パワハラやタカリ、公金不正支出にこれらを告発した幹部職員に不当な人事報復を加えた疑いもある兵庫県の斎藤元彦知事。知事に対する不信任決議案が9月19日、県議会で全会一致で可決された。就任から3年、選挙で推した維新や自民党の一部議員も含む86人の県議全員からの辞職要求だ。10日以内の県議会解散か失職の選択を迫られる斎藤知事は弱気な言葉も漏らし始めたが、議会解散に打って出るとの見方が消えたわけではない。問題は、斎藤知事に相談する相手が全くいないことだ。
次の焦点は知事が失職を受け入れるか、それとも議会を解散するか
19日午前に開幕した県議会の冒頭、斎藤知事は今回の問題について「多くの県民の皆様にご心配をおかけしていること、改めて心よりお詫びを申し上げます」と述べて一礼をしたが、続けて県政改革に注いできた自身のこれまでの努力を強調した。
その上で「調査に誠実に対応し、県民の皆様への説明責任を果たしていくこと、そして、反省すべき点、改めるべき点をしっかりと受け止め、日々の仕事に活かしていくことが県政を前に進めていく上で大切であるという風に考えております」と述べ、辞職する意向はないことを改めて表明した。
この日、知事が議場で今回の問題に触れたのはこれだけ。夕刻になり、最大会派自民党の議員が全議員を代表して不信任決議案の提案理由を述べたのに続き、他会派や無所属の計6人が賛成討論を続けた。
「組織のトップとして、政治家として(知事には)事態の収拾に努めなければならない責任があった」
「知事の側近の前総務部長は告発者の個人情報を持ち歩いていたとの情報もある。組織として最悪の事態だ。ガバナンスが崩壊している」
1時間以上にわたり行政の責任者として失格だという厳しい言葉を聞かされる間、斎藤知事は両手の指を組み正面を見据えながら、感情の乱れを見せるようなことはなかった。
結局86人の議員全員が賛成票を投じ、現行憲法下で5例目となる不信任案可決が現実のものに。次の焦点は知事が失職を受け入れるか、それとも議会を解散するか。

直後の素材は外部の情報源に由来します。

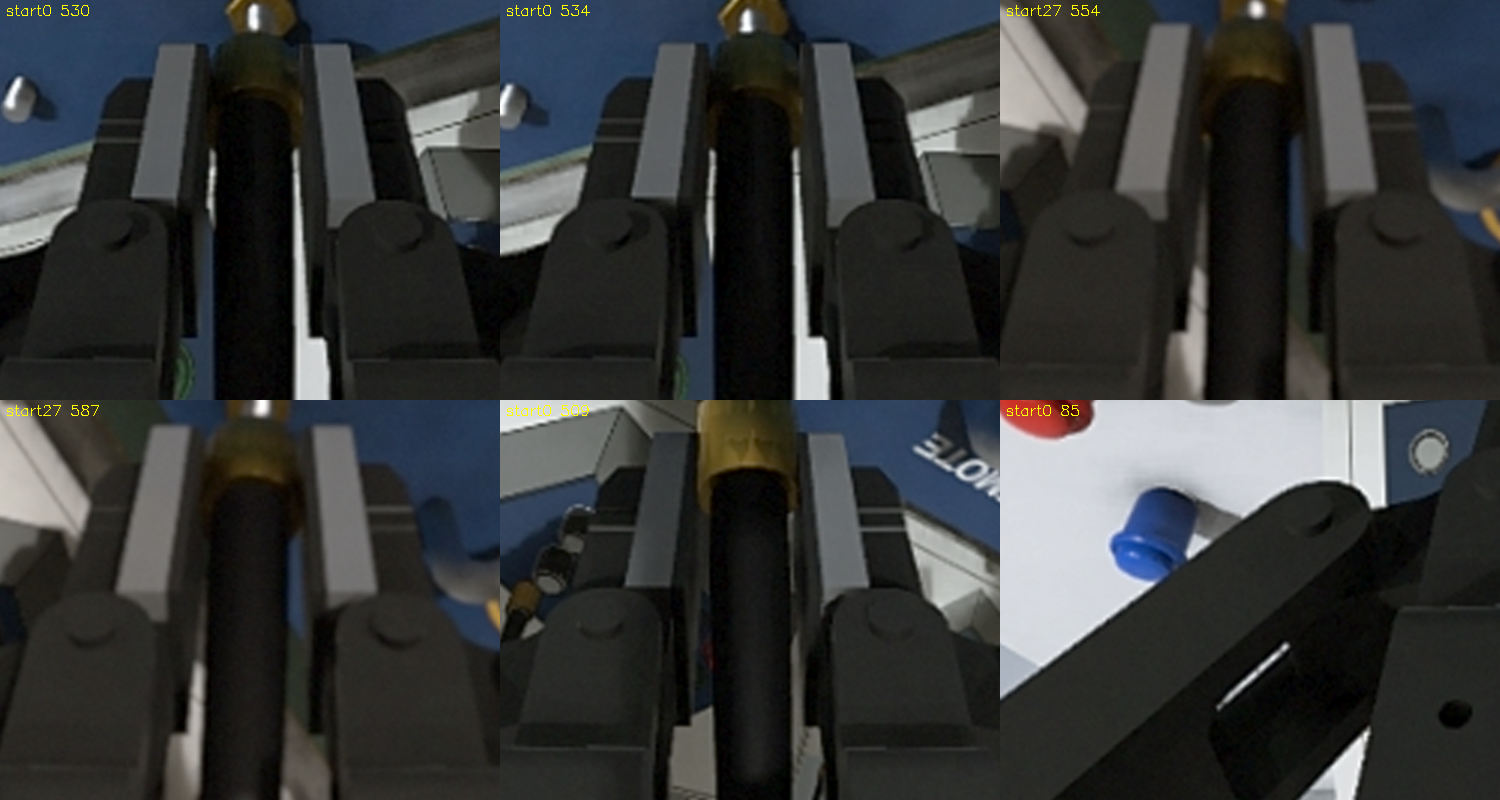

過去4回の知事の不信任案可決の事例ではいずれも知事が失職を選んでいる。
自分を非難する討論と採決の間、一言も口を開く機会がなかった斎藤知事は、閉会直後、記者団の取材に応じたが、その場で今後の選択を明言することはなかった。
「(不信任案可決は)大変重い議会側の選択で、私にとっても非常に重い。しっかりと考えることが大事です」(斎藤知事)
(広告の後にも続きます)
「私は無所属で出さしていただきました」
一方で斎藤知事は、このような事態になった理由をどう考えているのか、と心境を問う質問に「こういった状況になった結果責任は(私に)ある」と、自身の責任に触れる発言も始めた。これを聞いた記者団には、知事は失職に傾いているのではないかとの見方が広がったが、知事はこうした考えを認めることはなかった。
一方で目を引いたのは、今後の選択を相談する相手はいるのか、との質問に「この問題は政策ではなく、知事としての対応の一番大事な政治的な話になるので、ここはやっぱり私が自分の中でしっかり判断していくことが大事です」と答えたことだ。実はこれが、現在の兵庫県議会関係者が一番頭を悩ませている部分だ。
「身内っていうことがどういうことかって、私はちょっと分かりませんけども、前回の選挙で私は無所属で出さしていただきました」
大阪府の吉村洋文知事は斎藤知事の今後について「職を辞して信を問うべきだ」と表明している。このことについて前日の18日午後、記者が斎藤知事に対し「身内である維新からこのように言われていることをどう思うか」と尋ねると、自分は無所属で勝ち上がってきたと強調し、吉村知事の指示に従ういわれはないとばかりの答えを返している。